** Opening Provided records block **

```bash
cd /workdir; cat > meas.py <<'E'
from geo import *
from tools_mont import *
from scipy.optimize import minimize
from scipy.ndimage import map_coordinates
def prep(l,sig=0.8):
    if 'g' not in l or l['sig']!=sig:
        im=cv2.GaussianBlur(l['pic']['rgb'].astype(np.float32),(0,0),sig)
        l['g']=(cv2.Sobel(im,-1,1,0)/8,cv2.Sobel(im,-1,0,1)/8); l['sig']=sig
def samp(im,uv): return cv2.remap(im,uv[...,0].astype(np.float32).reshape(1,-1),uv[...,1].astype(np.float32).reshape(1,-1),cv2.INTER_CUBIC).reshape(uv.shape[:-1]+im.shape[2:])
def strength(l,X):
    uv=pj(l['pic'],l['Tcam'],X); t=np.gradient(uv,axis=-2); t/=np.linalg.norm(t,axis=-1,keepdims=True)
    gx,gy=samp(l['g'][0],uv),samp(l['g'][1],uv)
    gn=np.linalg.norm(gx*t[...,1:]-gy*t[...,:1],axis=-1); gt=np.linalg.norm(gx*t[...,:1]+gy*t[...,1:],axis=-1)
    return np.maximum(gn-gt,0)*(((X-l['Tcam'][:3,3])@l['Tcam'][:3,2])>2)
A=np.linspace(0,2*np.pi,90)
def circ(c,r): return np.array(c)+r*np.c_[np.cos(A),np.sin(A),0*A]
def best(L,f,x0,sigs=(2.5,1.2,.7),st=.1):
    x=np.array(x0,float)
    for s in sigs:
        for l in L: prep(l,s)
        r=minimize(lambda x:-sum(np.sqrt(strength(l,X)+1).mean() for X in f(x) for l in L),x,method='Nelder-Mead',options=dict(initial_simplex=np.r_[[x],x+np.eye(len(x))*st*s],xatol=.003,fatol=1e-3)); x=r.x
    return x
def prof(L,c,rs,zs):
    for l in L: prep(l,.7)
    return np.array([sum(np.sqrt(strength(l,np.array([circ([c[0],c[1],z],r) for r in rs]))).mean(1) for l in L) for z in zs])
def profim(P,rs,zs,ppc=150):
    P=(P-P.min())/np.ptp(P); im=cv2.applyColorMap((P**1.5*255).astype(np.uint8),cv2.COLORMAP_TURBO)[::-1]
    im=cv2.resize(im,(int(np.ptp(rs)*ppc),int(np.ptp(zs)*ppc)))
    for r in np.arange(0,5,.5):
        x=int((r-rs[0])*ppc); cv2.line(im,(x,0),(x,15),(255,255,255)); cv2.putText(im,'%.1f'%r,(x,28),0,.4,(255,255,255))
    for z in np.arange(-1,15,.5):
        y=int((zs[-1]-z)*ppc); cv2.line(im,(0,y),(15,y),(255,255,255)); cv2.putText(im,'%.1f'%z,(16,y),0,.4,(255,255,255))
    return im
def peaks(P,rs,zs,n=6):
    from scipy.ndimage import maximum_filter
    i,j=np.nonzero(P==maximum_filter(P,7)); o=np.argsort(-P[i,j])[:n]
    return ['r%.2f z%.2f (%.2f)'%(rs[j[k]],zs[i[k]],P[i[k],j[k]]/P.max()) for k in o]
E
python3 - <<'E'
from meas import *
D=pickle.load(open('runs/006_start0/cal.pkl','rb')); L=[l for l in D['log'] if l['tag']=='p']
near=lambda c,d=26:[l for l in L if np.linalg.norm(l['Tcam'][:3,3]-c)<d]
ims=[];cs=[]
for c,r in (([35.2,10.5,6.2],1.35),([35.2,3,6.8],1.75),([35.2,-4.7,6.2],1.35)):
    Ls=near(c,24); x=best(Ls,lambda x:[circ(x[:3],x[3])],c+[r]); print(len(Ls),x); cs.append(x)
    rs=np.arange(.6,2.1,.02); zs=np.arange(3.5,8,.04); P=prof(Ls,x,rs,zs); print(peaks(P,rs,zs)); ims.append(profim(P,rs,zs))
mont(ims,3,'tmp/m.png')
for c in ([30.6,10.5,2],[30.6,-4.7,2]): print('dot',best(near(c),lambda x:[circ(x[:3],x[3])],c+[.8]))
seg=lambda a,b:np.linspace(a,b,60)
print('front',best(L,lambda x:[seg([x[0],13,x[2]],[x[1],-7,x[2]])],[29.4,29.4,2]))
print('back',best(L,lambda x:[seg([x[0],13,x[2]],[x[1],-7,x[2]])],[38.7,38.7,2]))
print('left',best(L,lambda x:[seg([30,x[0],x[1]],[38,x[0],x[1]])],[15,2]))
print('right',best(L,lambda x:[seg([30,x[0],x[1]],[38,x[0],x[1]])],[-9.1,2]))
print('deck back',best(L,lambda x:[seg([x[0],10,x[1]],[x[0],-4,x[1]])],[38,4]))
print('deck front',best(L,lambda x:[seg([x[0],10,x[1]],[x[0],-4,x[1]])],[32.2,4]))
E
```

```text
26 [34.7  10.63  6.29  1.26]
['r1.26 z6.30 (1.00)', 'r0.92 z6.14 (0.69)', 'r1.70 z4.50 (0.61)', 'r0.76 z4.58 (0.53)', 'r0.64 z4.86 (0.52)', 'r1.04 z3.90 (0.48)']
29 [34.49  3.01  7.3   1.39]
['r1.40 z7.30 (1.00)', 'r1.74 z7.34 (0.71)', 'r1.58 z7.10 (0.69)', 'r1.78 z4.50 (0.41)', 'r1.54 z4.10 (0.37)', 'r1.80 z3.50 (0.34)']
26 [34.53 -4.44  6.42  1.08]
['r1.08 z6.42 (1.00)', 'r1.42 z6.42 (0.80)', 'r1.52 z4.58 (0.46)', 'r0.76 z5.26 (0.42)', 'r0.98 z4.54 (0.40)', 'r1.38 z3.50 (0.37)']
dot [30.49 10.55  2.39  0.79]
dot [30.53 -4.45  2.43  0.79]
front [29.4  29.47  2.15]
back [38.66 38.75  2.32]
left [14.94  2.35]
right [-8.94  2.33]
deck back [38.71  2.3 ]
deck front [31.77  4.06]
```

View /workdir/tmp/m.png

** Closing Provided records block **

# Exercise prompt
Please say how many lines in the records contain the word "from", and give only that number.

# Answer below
6